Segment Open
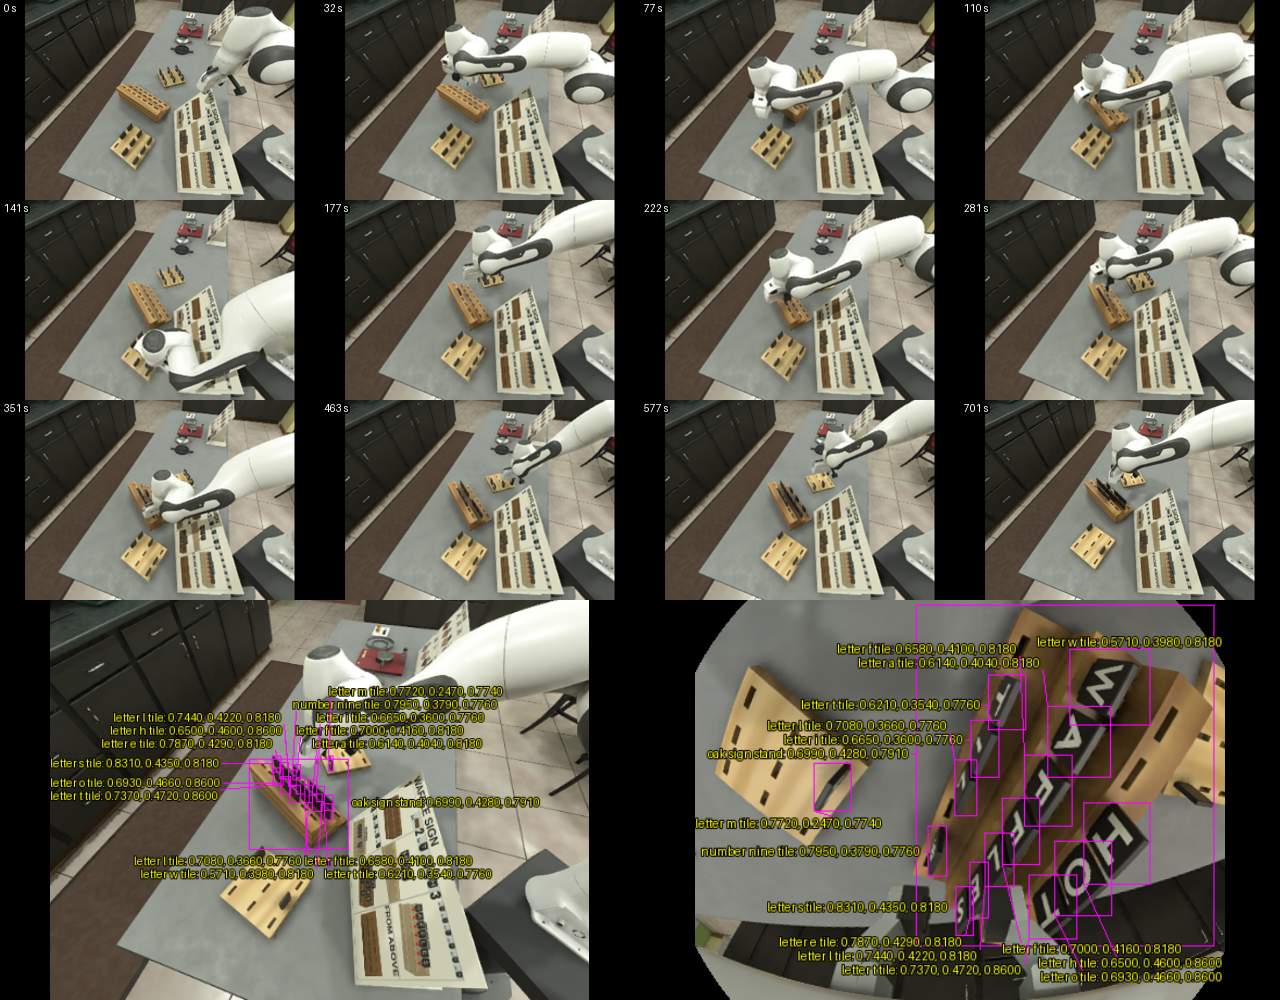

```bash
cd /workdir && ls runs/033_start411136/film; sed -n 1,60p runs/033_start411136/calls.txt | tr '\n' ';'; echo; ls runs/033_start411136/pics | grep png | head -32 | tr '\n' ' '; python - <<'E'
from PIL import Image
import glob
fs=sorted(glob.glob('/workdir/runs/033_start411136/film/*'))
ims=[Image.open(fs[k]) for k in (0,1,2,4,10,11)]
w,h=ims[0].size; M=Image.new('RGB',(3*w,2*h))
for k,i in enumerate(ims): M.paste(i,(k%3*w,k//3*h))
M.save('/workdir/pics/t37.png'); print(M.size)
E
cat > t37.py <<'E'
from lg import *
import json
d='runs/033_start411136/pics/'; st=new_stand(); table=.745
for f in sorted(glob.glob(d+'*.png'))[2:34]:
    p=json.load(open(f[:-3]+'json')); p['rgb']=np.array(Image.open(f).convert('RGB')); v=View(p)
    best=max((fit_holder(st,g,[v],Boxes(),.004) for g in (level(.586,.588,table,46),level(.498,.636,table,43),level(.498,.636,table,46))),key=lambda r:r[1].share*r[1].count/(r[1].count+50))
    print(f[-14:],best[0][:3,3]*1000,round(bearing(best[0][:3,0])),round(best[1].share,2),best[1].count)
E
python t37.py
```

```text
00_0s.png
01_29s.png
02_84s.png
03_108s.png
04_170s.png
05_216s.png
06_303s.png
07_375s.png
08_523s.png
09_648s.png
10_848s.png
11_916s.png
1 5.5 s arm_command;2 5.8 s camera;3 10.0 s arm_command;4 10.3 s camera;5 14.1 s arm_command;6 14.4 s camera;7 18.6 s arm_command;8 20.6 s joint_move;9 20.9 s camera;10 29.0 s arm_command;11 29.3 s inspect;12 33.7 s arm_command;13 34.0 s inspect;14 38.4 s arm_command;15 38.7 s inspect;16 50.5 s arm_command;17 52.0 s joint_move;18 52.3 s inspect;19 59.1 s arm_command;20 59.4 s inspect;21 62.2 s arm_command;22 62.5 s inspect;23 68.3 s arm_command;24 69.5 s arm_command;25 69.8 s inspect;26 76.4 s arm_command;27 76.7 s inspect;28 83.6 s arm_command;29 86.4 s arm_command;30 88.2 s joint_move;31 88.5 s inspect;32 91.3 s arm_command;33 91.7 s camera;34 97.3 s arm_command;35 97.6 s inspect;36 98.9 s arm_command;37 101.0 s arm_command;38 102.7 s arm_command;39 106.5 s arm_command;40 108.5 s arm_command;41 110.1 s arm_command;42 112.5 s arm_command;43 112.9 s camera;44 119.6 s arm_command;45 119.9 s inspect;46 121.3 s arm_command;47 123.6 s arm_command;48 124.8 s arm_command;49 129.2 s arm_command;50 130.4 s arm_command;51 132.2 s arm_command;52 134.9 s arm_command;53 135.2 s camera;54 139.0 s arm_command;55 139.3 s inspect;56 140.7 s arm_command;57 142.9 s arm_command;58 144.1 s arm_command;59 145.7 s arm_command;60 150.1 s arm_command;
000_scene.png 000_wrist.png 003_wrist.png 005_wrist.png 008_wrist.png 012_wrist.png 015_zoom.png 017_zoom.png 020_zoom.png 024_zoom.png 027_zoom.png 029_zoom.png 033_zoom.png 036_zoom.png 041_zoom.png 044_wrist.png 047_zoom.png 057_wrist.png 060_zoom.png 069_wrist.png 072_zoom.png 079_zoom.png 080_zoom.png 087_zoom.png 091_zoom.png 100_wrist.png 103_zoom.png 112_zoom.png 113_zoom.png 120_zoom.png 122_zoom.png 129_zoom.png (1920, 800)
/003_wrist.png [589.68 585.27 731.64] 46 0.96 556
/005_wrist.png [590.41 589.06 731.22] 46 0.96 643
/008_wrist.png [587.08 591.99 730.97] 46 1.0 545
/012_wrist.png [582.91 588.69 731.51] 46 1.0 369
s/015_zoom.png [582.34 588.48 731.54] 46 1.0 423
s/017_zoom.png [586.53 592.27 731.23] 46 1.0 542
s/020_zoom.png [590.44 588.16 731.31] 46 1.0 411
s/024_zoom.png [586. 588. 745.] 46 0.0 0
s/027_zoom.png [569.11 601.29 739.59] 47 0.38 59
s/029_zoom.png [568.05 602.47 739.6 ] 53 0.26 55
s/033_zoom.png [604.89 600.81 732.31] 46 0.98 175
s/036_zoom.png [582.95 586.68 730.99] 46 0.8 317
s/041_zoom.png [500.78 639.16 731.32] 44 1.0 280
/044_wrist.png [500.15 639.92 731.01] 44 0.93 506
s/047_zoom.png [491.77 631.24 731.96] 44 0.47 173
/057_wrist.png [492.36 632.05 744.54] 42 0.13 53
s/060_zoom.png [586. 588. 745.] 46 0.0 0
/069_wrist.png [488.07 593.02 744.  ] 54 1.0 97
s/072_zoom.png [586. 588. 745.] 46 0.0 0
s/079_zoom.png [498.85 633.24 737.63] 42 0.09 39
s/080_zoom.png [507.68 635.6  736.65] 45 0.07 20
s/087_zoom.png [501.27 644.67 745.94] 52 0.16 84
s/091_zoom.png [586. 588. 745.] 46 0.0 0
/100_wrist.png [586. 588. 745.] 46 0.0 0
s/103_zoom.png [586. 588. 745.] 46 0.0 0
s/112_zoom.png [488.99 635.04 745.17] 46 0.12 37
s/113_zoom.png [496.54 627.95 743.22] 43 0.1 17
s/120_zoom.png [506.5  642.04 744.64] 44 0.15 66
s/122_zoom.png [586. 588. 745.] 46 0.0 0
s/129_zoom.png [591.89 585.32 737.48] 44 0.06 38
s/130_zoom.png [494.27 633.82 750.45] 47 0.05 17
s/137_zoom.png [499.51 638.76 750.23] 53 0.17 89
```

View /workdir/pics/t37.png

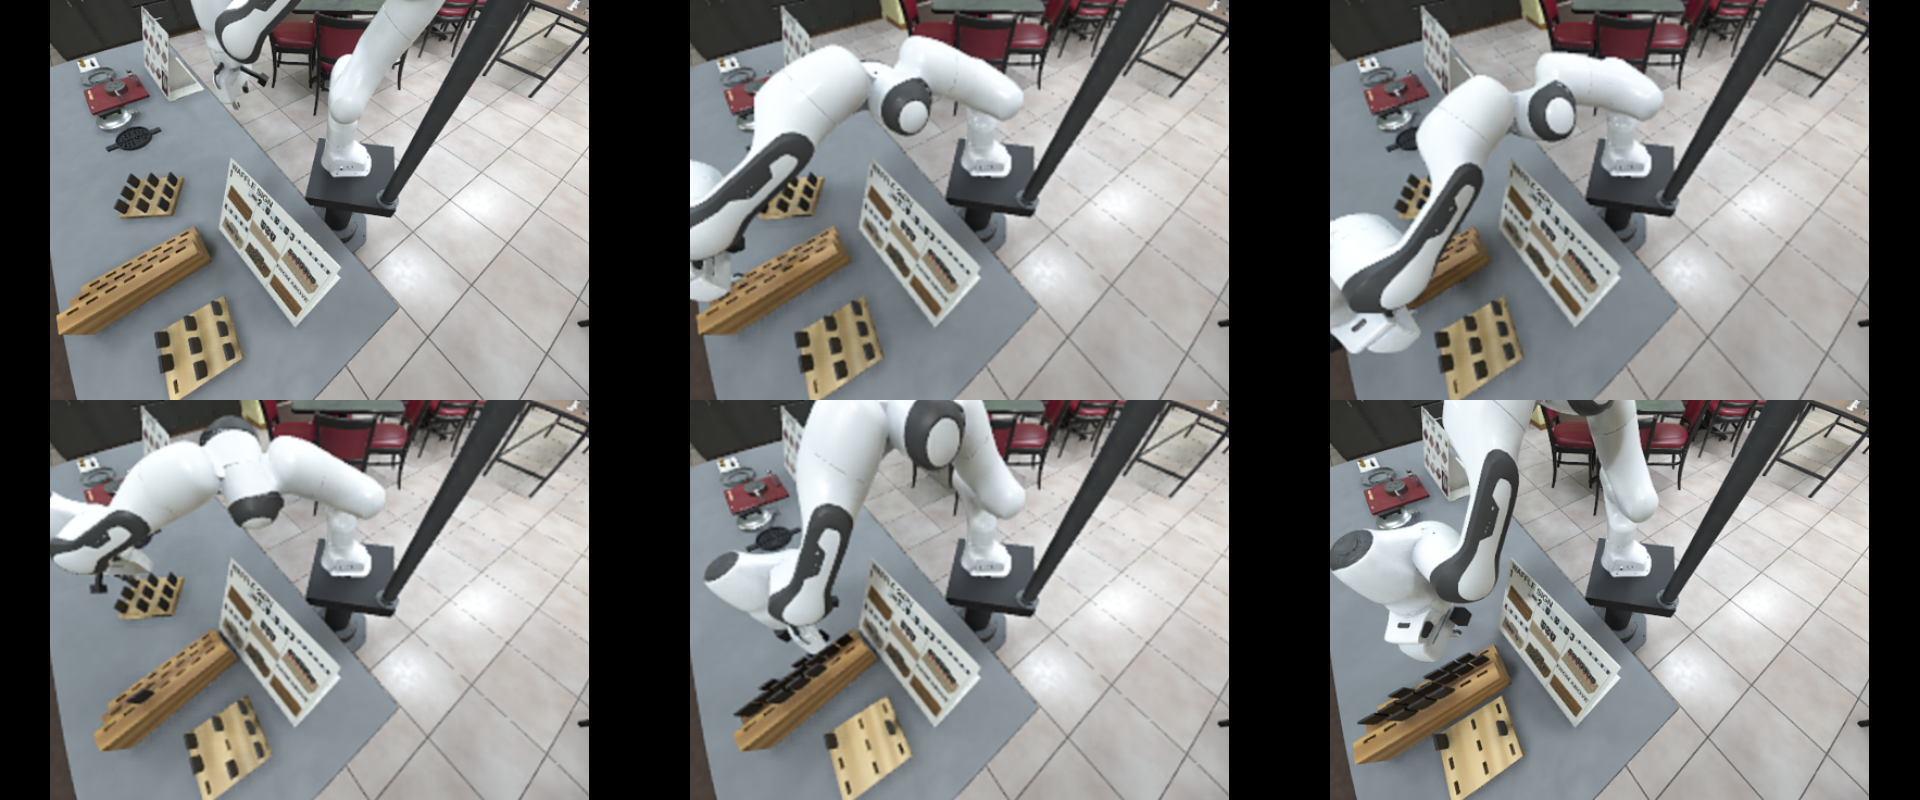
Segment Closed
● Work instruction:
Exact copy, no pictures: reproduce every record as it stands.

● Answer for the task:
```bash
cd /workdir && ls runs/033_start411136/film; sed -n 1,60p runs/033_start411136/calls.txt | tr '\n' ';'; echo; ls runs/033_start411136/pics | grep png | head -32 | tr '\n' ' '; python - <<'E'
from PIL import Image
import glob
fs=sorted(glob.glob('/workdir/runs/033_start411136/film/*'))
ims=[Image.open(fs[k]) for k in (0,1,2,4,10,11)]
w,h=ims[0].size; M=Image.new('RGB',(3*w,2*h))
for k,i in enumerate(ims): M.paste(i,(k%3*w,k//3*h))
M.save('/workdir/pics/t37.png'); print(M.size)
E
cat > t37.py <<'E'
from lg import *
import json
d='runs/033_start411136/pics/'; st=new_stand(); table=.745
for f in sorted(glob.glob(d+'*.png'))[2:34]:
    p=json.load(open(f[:-3]+'json')); p['rgb']=np.array(Image.open(f).convert('RGB')); v=View(p)
    best=max((fit_holder(st,g,[v],Boxes(),.004) for g in (level(.586,.588,table,46),level(.498,.636,table,43),level(.498,.636,table,46))),key=lambda r:r[1].share*r[1].count/(r[1].count+50))
    print(f[-14:],best[0][:3,3]*1000,round(bearing(best[0][:3,0])),round(best[1].share,2),best[1].count)
E
python t37.py
```

```text
00_0s.png
01_29s.png
02_84s.png
03_108s.png
04_170s.png
05_216s.png
06_303s.png
07_375s.png
08_523s.png
09_648s.png
10_848s.png
11_916s.png
1 5.5 s arm_command;2 5.8 s camera;3 10.0 s arm_command;4 10.3 s camera;5 14.1 s arm_command;6 14.4 s camera;7 18.6 s arm_command;8 20.6 s joint_move;9 20.9 s camera;10 29.0 s arm_command;11 29.3 s inspect;12 33.7 s arm_command;13 34.0 s inspect;14 38.4 s arm_command;15 38.7 s inspect;16 50.5 s arm_command;17 52.0 s joint_move;18 52.3 s inspect;19 59.1 s arm_command;20 59.4 s inspect;21 62.2 s arm_command;22 62.5 s inspect;23 68.3 s arm_command;24 69.5 s arm_command;25 69.8 s inspect;26 76.4 s arm_command;27 76.7 s inspect;28 83.6 s arm_command;29 86.4 s arm_command;30 88.2 s joint_move;31 88.5 s inspect;32 91.3 s arm_command;33 91.7 s camera;34 97.3 s arm_command;35 97.6 s inspect;36 98.9 s arm_command;37 101.0 s arm_command;38 102.7 s arm_command;39 106.5 s arm_command;40 108.5 s arm_command;41 110.1 s arm_command;42 112.5 s arm_command;43 112.9 s camera;44 119.6 s arm_command;45 119.9 s inspect;46 121.3 s arm_command;47 123.6 s arm_command;48 124.8 s arm_command;49 129.2 s arm_command;50 130.4 s arm_command;51 132.2 s arm_command;52 134.9 s arm_command;53 135.2 s camera;54 139.0 s arm_command;55 139.3 s inspect;56 140.7 s arm_command;57 142.9 s arm_command;58 144.1 s arm_command;59 145.7 s arm_command;60 150.1 s arm_command;
000_scene.png 000_wrist.png 003_wrist.png 005_wrist.png 008_wrist.png 012_wrist.png 015_zoom.png 017_zoom.png 020_zoom.png 024_zoom.png 027_zoom.png 029_zoom.png 033_zoom.png 036_zoom.png 041_zoom.png 044_wrist.png 047_zoom.png 057_wrist.png 060_zoom.png 069_wrist.png 072_zoom.png 079_zoom.png 080_zoom.png 087_zoom.png 091_zoom.png 100_wrist.png 103_zoom.png 112_zoom.png 113_zoom.png 120_zoom.png 122_zoom.png 129_zoom.png (1920, 800)
/003_wrist.png [589.68 585.27 731.64] 46 0.96 556
/005_wrist.png [590.41 589.06 731.22] 46 0.96 643
/008_wrist.png [587.08 591.99 730.97] 46 1.0 545
/012_wrist.png [582.91 588.69 731.51] 46 1.0 369
s/015_zoom.png [582.34 588.48 731.54] 46 1.0 423
s/017_zoom.png [586.53 592.27 731.23] 46 1.0 542
s/020_zoom.png [590.44 588.16 731.31] 46 1.0 411
s/024_zoom.png [586. 588. 745.] 46 0.0 0
s/027_zoom.png [569.11 601.29 739.59] 47 0.38 59
s/029_zoom.png [568.05 602.47 739.6 ] 53 0.26 55
s/033_zoom.png [604.89 600.81 732.31] 46 0.98 175
s/036_zoom.png [582.95 586.68 730.99] 46 0.8 317
s/041_zoom.png [500.78 639.16 731.32] 44 1.0 280
/044_wrist.png [500.15 639.92 731.01] 44 0.93 506
s/047_zoom.png [491.77 631.24 731.96] 44 0.47 173
/057_wrist.png [492.36 632.05 744.54] 42 0.13 53
s/060_zoom.png [586. 588. 745.] 46 0.0 0
/069_wrist.png [488.07 593.02 744.  ] 54 1.0 97
s/072_zoom.png [586. 588. 745.] 46 0.0 0
s/079_zoom.png [498.85 633.24 737.63] 42 0.09 39
s/080_zoom.png [507.68 635.6  736.65] 45 0.07 20
s/087_zoom.png [501.27 644.67 745.94] 52 0.16 84
s/091_zoom.png [586. 588. 745.] 46 0.0 0
/100_wrist.png [586. 588. 745.] 46 0.0 0
s/103_zoom.png [586. 588. 745.] 46 0.0 0
s/112_zoom.png [488.99 635.04 745.17] 46 0.12 37
s/113_zoom.png [496.54 627.95 743.22] 43 0.1 17
s/120_zoom.png [506.5  642.04 744.64] 44 0.15 66
s/122_zoom.png [586. 588. 745.] 46 0.0 0
s/129_zoom.png [591.89 585.32 737.48] 44 0.06 38
s/130_zoom.png [494.27 633.82 750.45] 47 0.05 17
s/137_zoom.png [499.51 638.76 750.23] 53 0.17 89
```

View /workdir/pics/t37.png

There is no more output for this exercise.